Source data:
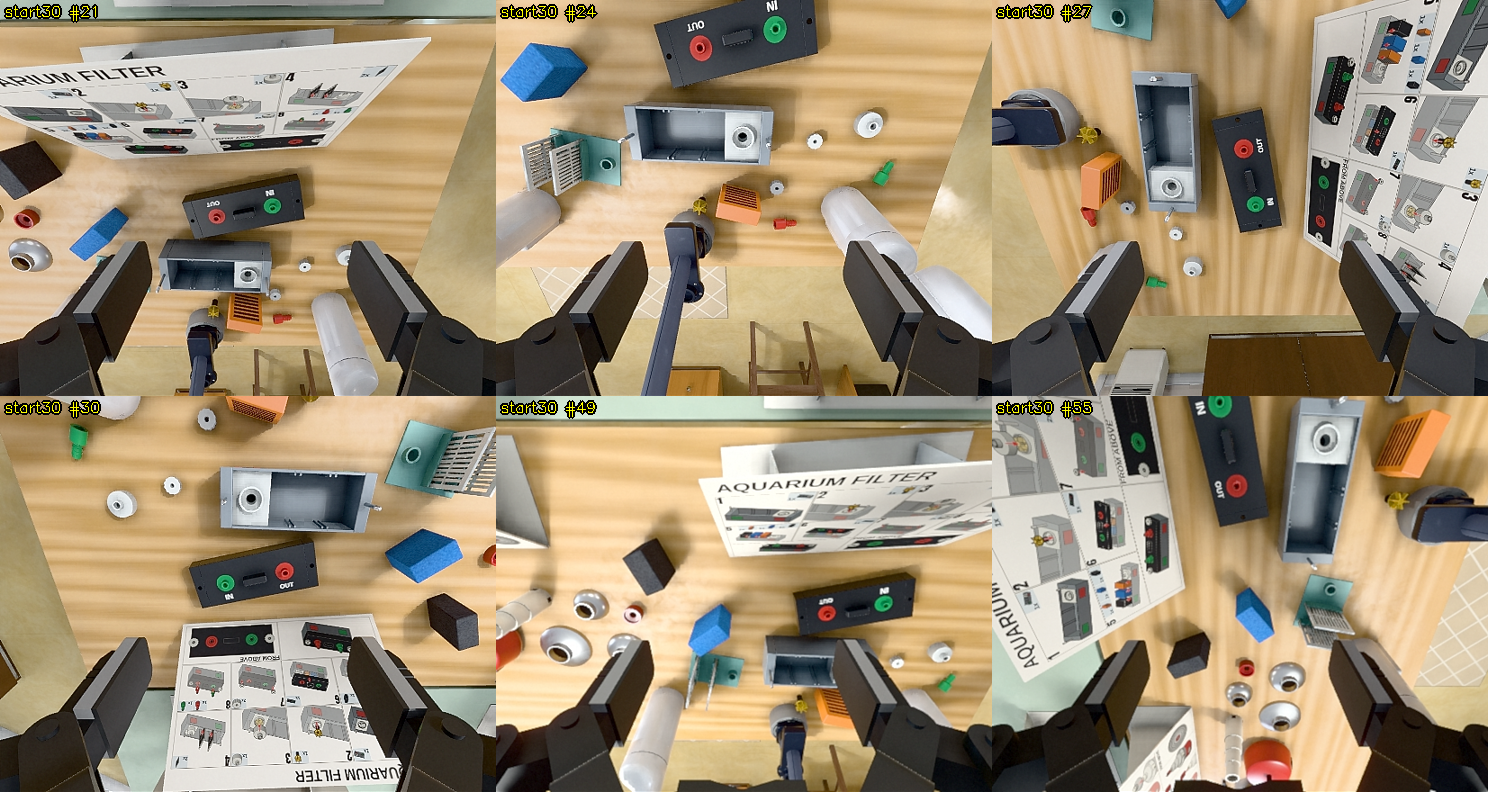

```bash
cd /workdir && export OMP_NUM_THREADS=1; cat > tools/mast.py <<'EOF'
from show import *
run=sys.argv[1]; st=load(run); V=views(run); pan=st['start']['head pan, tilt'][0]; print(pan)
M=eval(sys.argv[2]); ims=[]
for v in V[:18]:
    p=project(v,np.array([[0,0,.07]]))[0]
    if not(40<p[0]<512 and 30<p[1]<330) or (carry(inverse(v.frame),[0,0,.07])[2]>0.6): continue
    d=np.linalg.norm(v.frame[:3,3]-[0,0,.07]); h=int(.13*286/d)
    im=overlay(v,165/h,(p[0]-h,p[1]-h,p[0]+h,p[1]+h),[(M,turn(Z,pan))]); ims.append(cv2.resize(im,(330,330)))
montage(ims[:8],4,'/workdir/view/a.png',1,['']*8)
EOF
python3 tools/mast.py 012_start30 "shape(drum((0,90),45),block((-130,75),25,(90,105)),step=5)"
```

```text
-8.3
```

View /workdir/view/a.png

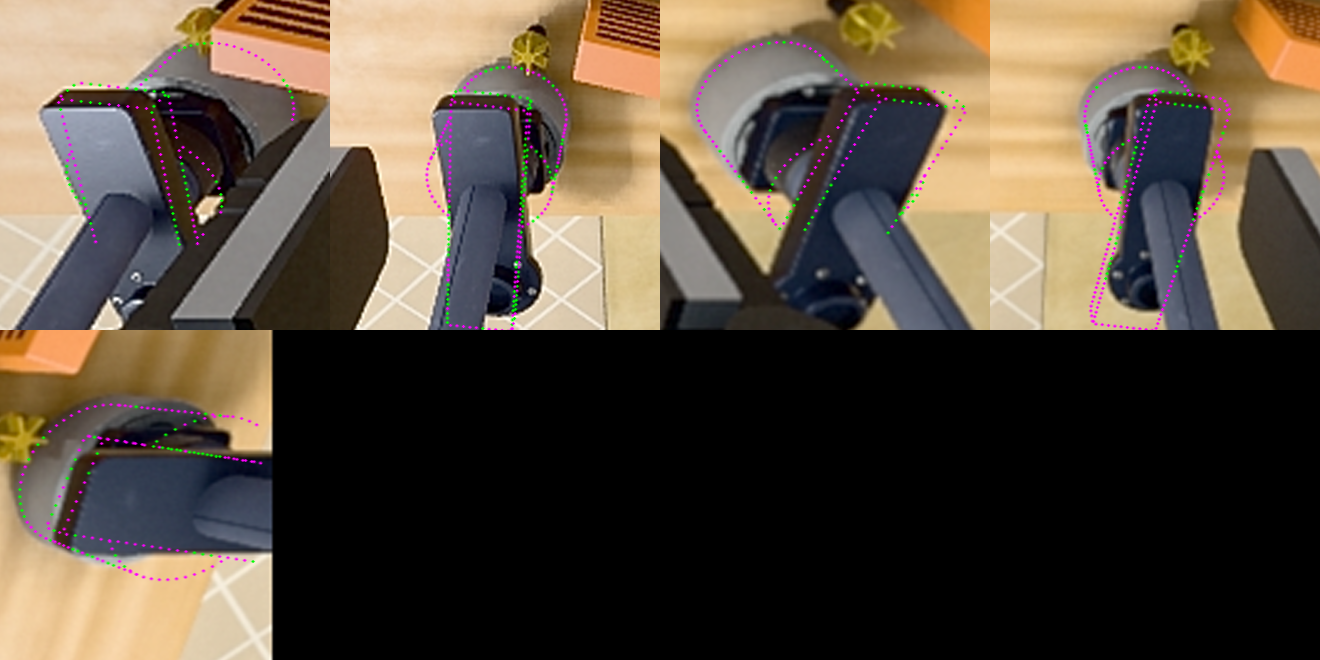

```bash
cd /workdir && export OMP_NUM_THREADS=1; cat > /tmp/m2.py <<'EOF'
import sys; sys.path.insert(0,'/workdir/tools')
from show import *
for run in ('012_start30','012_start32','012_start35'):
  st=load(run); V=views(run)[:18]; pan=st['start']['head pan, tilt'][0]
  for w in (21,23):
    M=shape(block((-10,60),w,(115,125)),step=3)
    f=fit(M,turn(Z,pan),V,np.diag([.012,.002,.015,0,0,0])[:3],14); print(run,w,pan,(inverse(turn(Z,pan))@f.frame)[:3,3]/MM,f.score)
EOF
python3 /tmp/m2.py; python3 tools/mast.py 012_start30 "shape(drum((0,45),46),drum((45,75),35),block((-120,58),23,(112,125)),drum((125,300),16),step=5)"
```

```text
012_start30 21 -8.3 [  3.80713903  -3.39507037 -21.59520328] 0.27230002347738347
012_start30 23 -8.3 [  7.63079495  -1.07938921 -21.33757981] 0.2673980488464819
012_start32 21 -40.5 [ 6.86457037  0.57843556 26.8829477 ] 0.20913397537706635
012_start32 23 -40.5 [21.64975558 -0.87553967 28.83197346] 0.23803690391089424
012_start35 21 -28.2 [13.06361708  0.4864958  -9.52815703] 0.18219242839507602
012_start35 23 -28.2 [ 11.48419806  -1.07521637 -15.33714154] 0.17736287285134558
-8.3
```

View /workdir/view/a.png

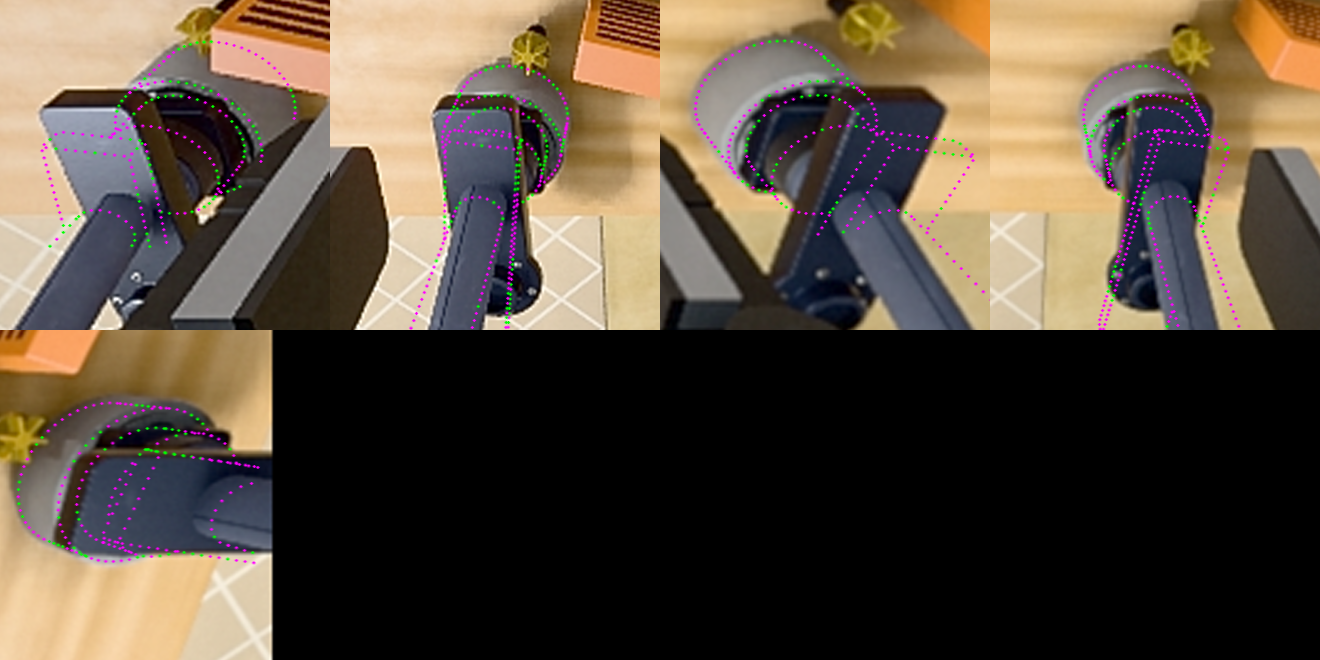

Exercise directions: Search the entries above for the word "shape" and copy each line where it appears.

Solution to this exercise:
python3 tools/mast.py 012_start30 "shape(drum((0,90),45),block((-130,75),25,(90,105)),step=5)"
    M=shape(block((-10,60),w,(115,125)),step=3)
python3 /tmp/m2.py; python3 tools/mast.py 012_start30 "shape(drum((0,45),46),drum((45,75),35),block((-120,58),23,(112,125)),drum((125,300),16),step=5)"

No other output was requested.